Человек у Бальзака — существо желающее, то есть расположенное в воображении забегать вперед себя, переступать пределы рутинной жизнедеятельности, положенные природой и охраняемые природными потребностями. Для «современного» индивида — расщепленного, нецельного, неравновесного — нет жизни вне и помимо желания. В то же время самосозидание и саморазрушение, вдохновляемые желанием, коварно похожи друг на друга. Для нас в данном случае важно, что бальзаковский роман не только тематизирует желание, но включает его проблематику в условия пакта между автором и читателем.

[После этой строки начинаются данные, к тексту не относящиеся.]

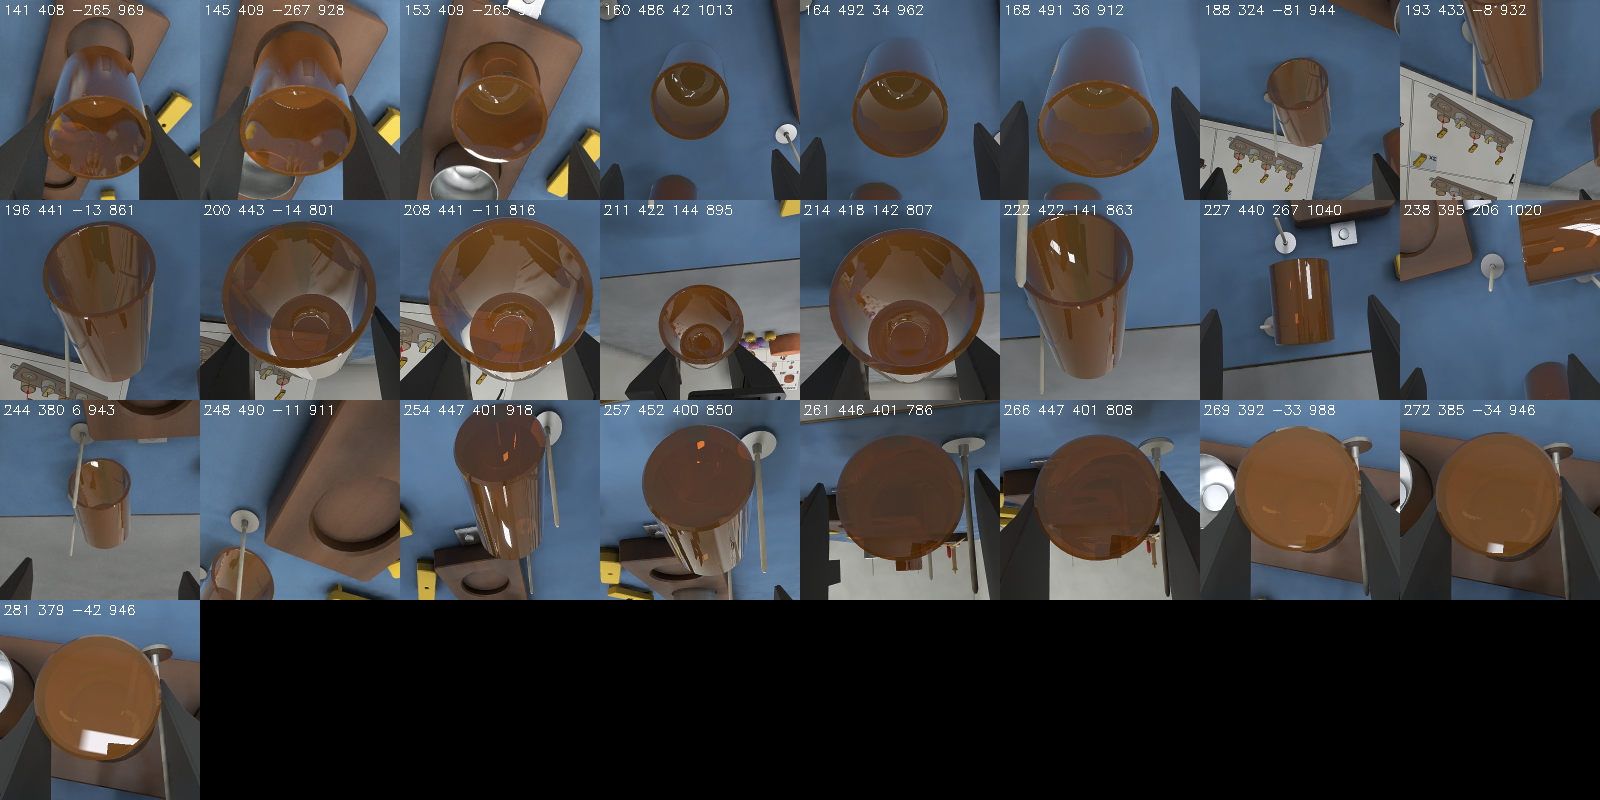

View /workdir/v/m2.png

Первое желание, высказываемое Рафаэлем в качестве владельца шагреневой кожи, тут же материализуется в виде оргии в особняке банкира Тайфера. Подробное описание этого пира чувств и бойкого столичного интеллекта резюмируется словами повествователя: «это была картина и книга одновременно» (145). Сквозь великолепие картины-книги сквозит, как замечено тут же, «нечто такое, что должно сильно действовать на воображение бедняка» (142). Таким образом, оргия предстает как нечто объективное и субъективное разом: столько же «кусок действительности», сколько, по-видимому, продукт воображения героя. И если до этого момента мы себя с ним сочувственно и безусловно ассоциировали, то начиная с этой точки отношения наши определяются варьируемой критической дистанцией.
Рафаэль и сам подозревает собственное воображение в несвободе, в присутствии в нем элемента «вульгарности», то есть вторичности. Он признает, например, пошлость того обстоятельства, что его любовь, как бы свободно избирающая себе предмет, в реальности накрепко повязана «пристрастием к блондам, бархату, тонкому батисту, к фокусам парикмахера, к свечам, карете, титулу, геральдическим коронам на хрустале» (199). От тщеславия, этой повальной «современной» болезни, он бессилен излечить себя и может только, как его друг и умнейший из докторов Бьяншон, занять наблюдательно-выжидающую позицию. Что победит в конце концов — социальная предопределенность или естественная одаренность? Окажется ли он способен на такое желание, которое своей ценностью не уступало бы времени жизни, требуемому «в уплату»?